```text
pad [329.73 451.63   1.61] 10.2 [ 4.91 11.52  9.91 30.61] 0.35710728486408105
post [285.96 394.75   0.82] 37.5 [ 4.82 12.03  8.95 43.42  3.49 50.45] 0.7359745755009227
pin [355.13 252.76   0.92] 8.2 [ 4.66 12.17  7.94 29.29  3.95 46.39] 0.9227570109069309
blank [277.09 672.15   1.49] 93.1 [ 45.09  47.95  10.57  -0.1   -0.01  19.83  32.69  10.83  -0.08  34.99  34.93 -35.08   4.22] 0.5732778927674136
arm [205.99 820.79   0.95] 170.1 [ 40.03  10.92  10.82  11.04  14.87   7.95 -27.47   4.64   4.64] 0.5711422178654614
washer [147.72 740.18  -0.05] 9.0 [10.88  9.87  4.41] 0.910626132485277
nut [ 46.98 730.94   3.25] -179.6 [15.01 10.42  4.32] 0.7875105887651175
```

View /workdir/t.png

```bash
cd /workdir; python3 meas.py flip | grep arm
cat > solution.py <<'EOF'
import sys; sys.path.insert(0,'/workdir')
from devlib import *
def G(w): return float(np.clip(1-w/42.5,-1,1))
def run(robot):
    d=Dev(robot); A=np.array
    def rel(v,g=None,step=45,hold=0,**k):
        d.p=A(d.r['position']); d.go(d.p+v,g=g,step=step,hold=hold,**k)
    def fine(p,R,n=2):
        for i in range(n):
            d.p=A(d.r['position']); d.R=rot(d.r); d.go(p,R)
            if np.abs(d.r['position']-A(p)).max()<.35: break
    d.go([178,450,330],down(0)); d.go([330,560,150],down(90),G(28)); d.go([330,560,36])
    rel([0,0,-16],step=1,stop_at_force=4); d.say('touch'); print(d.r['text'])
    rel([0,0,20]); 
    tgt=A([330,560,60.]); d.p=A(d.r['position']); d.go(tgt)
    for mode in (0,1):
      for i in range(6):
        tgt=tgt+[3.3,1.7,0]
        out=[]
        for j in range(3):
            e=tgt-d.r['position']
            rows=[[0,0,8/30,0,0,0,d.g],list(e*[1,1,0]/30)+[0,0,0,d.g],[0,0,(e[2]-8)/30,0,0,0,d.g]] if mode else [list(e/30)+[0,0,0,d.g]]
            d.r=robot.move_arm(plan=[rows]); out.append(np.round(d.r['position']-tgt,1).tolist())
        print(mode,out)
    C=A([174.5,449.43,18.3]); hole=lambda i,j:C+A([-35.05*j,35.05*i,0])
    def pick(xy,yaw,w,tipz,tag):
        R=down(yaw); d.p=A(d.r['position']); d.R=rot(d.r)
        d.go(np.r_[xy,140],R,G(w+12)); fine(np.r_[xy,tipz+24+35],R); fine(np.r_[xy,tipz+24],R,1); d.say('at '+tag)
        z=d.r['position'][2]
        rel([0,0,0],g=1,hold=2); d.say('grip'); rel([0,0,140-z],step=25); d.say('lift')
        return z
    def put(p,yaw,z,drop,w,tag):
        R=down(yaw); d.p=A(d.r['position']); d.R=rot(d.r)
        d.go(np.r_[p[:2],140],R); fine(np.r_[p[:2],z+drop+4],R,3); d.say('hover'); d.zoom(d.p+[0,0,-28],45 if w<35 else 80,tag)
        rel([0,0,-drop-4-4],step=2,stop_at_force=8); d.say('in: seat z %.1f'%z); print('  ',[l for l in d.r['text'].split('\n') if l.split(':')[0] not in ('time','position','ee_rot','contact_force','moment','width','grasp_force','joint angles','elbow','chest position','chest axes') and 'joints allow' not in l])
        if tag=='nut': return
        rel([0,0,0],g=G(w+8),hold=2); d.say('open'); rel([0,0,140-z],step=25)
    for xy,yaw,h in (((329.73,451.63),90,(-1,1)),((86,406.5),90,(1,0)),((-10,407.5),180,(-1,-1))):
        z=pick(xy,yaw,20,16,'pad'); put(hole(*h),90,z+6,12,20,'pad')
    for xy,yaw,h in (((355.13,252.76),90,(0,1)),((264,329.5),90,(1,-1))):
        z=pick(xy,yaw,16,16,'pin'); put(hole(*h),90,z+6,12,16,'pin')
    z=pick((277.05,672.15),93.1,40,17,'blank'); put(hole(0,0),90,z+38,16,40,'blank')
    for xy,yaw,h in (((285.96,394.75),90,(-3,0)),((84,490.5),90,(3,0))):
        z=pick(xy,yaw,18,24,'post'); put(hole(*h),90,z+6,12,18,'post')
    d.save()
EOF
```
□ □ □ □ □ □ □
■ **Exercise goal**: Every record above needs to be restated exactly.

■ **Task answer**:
```text
pad [329.73 451.63   1.61] 10.2 [ 4.91 11.52  9.91 30.61] 0.35710728486408105
post [285.96 394.75   0.82] 37.5 [ 4.82 12.03  8.95 43.42  3.49 50.45] 0.7359745755009227
pin [355.13 252.76   0.92] 8.2 [ 4.66 12.17  7.94 29.29  3.95 46.39] 0.9227570109069309
blank [277.09 672.15   1.49] 93.1 [ 45.09  47.95  10.57  -0.1   -0.01  19.83  32.69  10.83  -0.08  34.99  34.93 -35.08   4.22] 0.5732778927674136
arm [205.99 820.79   0.95] 170.1 [ 40.03  10.92  10.82  11.04  14.87   7.95 -27.47   4.64   4.64] 0.5711422178654614
washer [147.72 740.18  -0.05] 9.0 [10.88  9.87  4.41] 0.910626132485277
nut [ 46.98 730.94   3.25] -179.6 [15.01 10.42  4.32] 0.7875105887651175
```

View /workdir/t.png

```bash
cd /workdir; python3 meas.py flip | grep arm
cat > solution.py <<'EOF'
import sys; sys.path.insert(0,'/workdir')
from devlib import *
def G(w): return float(np.clip(1-w/42.5,-1,1))
def run(robot):
    d=Dev(robot); A=np.array
    def rel(v,g=None,step=45,hold=0,**k):
        d.p=A(d.r['position']); d.go(d.p+v,g=g,step=step,hold=hold,**k)
    def fine(p,R,n=2):
        for i in range(n):
            d.p=A(d.r['position']); d.R=rot(d.r); d.go(p,R)
            if np.abs(d.r['position']-A(p)).max()<.35: break
    d.go([178,450,330],down(0)); d.go([330,560,150],down(90),G(28)); d.go([330,560,36])
    rel([0,0,-16],step=1,stop_at_force=4); d.say('touch'); print(d.r['text'])
    rel([0,0,20]); 
    tgt=A([330,560,60.]); d.p=A(d.r['position']); d.go(tgt)
    for mode in (0,1):
      for i in range(6):
        tgt=tgt+[3.3,1.7,0]
        out=[]
        for j in range(3):
            e=tgt-d.r['position']
            rows=[[0,0,8/30,0,0,0,d.g],list(e*[1,1,0]/30)+[0,0,0,d.g],[0,0,(e[2]-8)/30,0,0,0,d.g]] if mode else [list(e/30)+[0,0,0,d.g]]
            d.r=robot.move_arm(plan=[rows]); out.append(np.round(d.r['position']-tgt,1).tolist())
        print(mode,out)
    C=A([174.5,449.43,18.3]); hole=lambda i,j:C+A([-35.05*j,35.05*i,0])
    def pick(xy,yaw,w,tipz,tag):
        R=down(yaw); d.p=A(d.r['position']); d.R=rot(d.r)
        d.go(np.r_[xy,140],R,G(w+12)); fine(np.r_[xy,tipz+24+35],R); fine(np.r_[xy,tipz+24],R,1); d.say('at '+tag)
        z=d.r['position'][2]
        rel([0,0,0],g=1,hold=2); d.say('grip'); rel([0,0,140-z],step=25); d.say('lift')
        return z
    def put(p,yaw,z,drop,w,tag):
        R=down(yaw); d.p=A(d.r['position']); d.R=rot(d.r)
        d.go(np.r_[p[:2],140],R); fine(np.r_[p[:2],z+drop+4],R,3); d.say('hover'); d.zoom(d.p+[0,0,-28],45 if w<35 else 80,tag)
        rel([0,0,-drop-4-4],step=2,stop_at_force=8); d.say('in: seat z %.1f'%z); print('  ',[l for l in d.r['text'].split('\n') if l.split(':')[0] not in ('time','position','ee_rot','contact_force','moment','width','grasp_force','joint angles','elbow','chest position','chest axes') and 'joints allow' not in l])
        if tag=='nut': return
        rel([0,0,0],g=G(w+8),hold=2); d.say('open'); rel([0,0,140-z],step=25)
    for xy,yaw,h in (((329.73,451.63),90,(-1,1)),((86,406.5),90,(1,0)),((-10,407.5),180,(-1,-1))):
        z=pick(xy,yaw,20,16,'pad'); put(hole(*h),90,z+6,12,20,'pad')
    for xy,yaw,h in (((355.13,252.76),90,(0,1)),((264,329.5),90,(1,-1))):
        z=pick(xy,yaw,16,16,'pin'); put(hole(*h),90,z+6,12,16,'pin')
    z=pick((277.05,672.15),93.1,40,17,'blank'); put(hole(0,0),90,z+38,16,40,'blank')
    for xy,yaw,h in (((285.96,394.75),90,(-3,0)),((84,490.5),90,(3,0))):
        z=pick(xy,yaw,18,24,'post'); put(hole(*h),90,z+6,12,18,'post')
    d.save()
EOF
```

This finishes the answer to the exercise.